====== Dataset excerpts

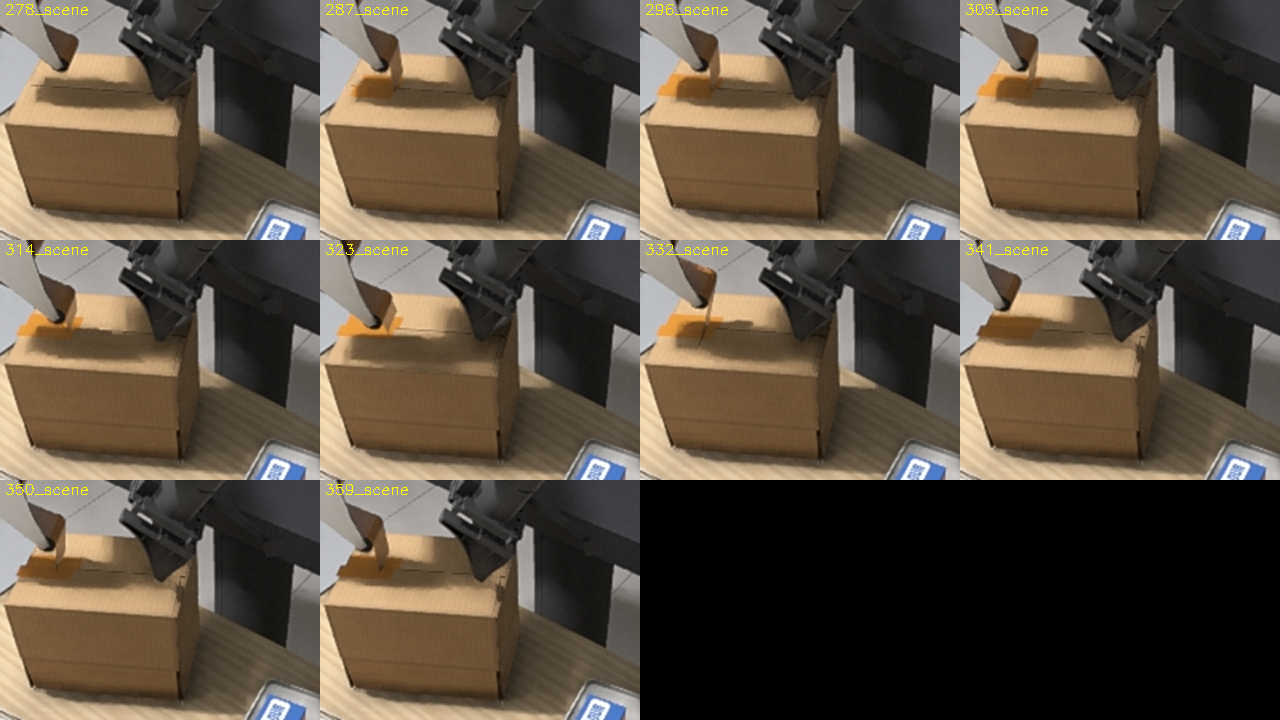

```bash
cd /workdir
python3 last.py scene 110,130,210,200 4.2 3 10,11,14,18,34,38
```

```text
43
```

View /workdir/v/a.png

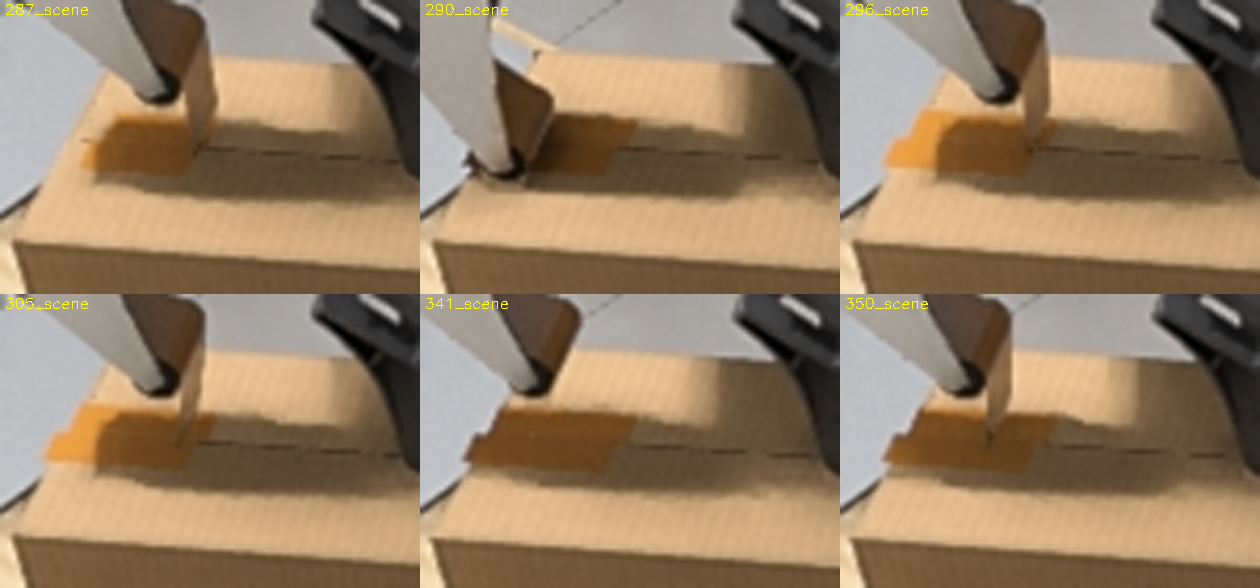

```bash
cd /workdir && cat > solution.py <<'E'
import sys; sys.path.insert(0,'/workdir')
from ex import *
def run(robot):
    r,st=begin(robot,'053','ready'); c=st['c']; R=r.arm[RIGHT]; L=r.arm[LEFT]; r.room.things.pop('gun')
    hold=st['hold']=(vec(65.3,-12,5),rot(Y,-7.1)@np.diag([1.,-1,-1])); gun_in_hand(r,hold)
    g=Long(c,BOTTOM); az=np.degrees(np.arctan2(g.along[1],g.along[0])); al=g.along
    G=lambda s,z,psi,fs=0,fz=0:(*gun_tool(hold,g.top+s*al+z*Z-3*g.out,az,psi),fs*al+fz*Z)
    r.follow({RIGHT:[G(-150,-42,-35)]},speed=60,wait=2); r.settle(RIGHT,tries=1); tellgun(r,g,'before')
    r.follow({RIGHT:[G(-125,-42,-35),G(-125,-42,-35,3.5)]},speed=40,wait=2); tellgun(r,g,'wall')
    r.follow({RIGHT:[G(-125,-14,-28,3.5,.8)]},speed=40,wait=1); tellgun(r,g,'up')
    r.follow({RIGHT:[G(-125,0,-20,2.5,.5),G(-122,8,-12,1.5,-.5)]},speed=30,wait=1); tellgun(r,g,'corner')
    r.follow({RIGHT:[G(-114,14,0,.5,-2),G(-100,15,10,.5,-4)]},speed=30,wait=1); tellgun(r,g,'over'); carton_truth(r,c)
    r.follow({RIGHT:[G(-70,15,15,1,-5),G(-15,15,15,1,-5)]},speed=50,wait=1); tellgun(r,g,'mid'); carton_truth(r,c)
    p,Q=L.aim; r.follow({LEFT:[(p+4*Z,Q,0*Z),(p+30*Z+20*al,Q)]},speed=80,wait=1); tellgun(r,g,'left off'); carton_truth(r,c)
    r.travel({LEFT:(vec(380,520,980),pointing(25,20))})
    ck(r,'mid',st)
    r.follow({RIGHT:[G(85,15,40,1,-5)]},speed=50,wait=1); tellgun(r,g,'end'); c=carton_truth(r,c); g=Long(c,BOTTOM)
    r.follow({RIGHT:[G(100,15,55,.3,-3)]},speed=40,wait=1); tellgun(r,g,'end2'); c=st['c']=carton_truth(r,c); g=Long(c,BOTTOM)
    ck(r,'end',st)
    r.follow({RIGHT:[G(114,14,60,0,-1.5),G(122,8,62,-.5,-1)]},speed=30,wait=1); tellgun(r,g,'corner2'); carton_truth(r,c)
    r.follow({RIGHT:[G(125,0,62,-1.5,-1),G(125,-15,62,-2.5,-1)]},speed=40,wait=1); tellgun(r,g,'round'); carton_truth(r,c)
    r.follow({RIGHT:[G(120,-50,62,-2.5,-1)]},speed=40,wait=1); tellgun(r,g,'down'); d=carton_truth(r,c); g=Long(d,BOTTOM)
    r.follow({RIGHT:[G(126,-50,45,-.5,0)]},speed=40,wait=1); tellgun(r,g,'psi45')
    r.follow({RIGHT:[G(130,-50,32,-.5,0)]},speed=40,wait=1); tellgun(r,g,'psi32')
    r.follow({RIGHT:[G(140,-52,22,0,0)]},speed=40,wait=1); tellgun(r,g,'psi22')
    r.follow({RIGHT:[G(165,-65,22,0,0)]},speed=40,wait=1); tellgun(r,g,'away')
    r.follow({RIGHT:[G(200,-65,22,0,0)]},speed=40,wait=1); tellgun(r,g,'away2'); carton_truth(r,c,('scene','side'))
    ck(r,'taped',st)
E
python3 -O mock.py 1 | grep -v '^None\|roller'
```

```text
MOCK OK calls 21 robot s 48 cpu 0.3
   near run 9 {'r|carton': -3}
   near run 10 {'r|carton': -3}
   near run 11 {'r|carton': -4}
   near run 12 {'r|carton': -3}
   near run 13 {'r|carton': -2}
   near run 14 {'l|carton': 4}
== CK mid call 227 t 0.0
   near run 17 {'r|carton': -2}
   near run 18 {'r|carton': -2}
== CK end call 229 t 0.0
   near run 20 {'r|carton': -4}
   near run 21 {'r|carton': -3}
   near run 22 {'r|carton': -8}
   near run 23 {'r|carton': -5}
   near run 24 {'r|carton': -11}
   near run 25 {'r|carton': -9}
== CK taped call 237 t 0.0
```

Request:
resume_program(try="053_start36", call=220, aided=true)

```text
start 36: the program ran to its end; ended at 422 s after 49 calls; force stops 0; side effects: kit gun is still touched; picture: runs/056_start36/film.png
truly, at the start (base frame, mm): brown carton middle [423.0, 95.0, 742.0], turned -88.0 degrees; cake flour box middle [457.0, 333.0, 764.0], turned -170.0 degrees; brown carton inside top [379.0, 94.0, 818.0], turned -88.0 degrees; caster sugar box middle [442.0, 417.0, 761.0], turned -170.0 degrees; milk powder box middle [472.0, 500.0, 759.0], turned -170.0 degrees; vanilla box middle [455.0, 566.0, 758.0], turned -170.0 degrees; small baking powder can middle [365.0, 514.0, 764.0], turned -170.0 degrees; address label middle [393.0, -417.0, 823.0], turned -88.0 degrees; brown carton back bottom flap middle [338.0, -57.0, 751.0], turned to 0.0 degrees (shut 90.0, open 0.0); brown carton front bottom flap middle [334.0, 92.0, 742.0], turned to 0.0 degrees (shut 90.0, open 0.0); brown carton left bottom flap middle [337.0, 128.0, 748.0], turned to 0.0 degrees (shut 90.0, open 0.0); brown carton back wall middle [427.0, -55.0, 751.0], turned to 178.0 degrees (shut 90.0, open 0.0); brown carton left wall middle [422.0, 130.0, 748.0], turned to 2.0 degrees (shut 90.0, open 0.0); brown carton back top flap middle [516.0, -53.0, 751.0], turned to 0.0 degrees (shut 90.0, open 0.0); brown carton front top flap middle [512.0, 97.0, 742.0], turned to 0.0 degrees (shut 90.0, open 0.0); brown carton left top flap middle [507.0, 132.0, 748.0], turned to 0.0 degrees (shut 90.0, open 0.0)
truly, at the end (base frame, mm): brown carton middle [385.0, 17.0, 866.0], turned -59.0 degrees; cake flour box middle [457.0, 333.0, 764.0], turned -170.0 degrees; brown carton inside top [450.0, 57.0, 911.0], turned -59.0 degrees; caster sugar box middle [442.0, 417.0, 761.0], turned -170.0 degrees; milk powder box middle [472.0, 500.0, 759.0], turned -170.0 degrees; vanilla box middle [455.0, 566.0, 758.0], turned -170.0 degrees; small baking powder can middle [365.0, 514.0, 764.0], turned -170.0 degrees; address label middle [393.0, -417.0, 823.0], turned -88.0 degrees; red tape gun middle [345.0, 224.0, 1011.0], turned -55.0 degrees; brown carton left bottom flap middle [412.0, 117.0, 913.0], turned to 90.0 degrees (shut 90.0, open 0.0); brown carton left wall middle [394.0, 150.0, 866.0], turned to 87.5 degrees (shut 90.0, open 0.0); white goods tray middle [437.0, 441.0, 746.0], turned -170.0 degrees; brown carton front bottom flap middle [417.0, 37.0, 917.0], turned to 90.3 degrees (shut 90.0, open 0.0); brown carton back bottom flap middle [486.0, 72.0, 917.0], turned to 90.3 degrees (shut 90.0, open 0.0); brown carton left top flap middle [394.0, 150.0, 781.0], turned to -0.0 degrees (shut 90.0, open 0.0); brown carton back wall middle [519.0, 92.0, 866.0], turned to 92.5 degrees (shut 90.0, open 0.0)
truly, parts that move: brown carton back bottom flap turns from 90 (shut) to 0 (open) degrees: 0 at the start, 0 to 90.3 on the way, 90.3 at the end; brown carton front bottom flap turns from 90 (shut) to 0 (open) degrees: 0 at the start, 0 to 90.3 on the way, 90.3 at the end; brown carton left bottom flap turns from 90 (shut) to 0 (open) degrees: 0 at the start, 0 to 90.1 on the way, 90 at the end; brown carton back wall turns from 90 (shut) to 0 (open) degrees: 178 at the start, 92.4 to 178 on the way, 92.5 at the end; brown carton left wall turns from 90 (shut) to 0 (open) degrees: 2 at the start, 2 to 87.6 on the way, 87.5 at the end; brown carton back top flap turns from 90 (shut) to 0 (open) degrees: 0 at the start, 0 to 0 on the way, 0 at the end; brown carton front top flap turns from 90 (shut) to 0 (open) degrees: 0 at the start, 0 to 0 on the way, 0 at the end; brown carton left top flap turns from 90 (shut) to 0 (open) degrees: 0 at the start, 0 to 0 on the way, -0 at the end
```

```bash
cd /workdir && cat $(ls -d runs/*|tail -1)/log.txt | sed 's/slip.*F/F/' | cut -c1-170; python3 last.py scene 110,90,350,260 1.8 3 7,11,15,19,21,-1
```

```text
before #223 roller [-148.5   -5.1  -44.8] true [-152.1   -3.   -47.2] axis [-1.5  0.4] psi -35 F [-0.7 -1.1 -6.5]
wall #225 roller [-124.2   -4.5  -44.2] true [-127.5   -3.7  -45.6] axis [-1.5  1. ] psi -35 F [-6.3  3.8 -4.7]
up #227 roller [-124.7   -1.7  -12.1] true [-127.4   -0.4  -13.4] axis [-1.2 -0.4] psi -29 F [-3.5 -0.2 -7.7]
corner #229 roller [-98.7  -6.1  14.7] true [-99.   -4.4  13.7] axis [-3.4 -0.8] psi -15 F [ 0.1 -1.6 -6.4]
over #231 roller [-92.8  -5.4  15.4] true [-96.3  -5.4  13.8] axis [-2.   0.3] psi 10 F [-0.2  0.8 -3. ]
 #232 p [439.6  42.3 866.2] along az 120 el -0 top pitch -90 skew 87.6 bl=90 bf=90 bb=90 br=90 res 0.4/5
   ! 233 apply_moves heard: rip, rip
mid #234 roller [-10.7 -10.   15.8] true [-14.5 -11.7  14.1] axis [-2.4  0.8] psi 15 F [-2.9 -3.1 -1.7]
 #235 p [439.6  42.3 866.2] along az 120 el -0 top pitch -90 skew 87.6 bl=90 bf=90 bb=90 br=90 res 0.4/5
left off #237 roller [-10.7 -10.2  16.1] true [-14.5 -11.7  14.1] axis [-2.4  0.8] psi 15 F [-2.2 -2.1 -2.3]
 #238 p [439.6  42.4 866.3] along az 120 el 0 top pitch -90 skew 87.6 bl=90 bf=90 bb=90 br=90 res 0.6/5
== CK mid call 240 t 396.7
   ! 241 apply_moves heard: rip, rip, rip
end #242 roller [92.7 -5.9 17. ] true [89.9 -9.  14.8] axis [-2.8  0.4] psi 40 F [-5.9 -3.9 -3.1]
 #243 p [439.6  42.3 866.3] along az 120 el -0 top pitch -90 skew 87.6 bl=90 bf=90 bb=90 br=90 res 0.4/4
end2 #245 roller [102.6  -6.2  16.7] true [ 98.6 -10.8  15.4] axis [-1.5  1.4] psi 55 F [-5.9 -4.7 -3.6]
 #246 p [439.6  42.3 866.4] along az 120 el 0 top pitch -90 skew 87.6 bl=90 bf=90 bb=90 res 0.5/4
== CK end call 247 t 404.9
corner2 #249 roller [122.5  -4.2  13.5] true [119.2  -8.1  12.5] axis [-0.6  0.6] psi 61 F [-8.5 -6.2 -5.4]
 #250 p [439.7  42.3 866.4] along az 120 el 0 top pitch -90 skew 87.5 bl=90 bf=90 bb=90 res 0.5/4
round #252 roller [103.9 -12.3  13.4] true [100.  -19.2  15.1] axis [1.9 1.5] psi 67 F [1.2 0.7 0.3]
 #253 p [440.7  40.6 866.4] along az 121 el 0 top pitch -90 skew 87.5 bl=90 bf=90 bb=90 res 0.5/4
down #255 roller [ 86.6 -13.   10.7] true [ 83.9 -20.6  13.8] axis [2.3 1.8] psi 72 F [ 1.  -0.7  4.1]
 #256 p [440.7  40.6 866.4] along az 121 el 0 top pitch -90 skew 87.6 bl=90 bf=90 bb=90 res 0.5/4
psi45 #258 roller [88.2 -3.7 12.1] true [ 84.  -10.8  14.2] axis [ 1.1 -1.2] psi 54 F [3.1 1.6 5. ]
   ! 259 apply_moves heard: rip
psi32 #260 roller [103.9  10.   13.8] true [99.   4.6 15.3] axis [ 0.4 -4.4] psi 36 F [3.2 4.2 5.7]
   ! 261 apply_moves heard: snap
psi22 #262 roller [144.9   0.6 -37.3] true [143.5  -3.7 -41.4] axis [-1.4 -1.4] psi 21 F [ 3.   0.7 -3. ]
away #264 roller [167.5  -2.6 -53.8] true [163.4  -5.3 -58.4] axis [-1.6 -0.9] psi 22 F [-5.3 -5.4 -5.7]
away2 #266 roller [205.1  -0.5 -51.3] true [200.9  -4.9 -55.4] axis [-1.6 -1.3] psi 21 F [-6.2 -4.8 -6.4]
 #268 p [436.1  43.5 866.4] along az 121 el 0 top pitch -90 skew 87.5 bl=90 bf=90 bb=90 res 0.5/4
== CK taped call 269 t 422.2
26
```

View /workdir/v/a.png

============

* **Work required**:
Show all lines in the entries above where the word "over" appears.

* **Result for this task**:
    r.follow({RIGHT:[G(-114,14,0,.5,-2),G(-100,15,10,.5,-4)]},speed=30,wait=1); tellgun(r,g,'over'); carton_truth(r,c)
over #231 roller [-92.8  -5.4  15.4] true [-96.3  -5.4  13.8] axis [-2.   0.3] psi 10 F [-0.2  0.8 -3. ]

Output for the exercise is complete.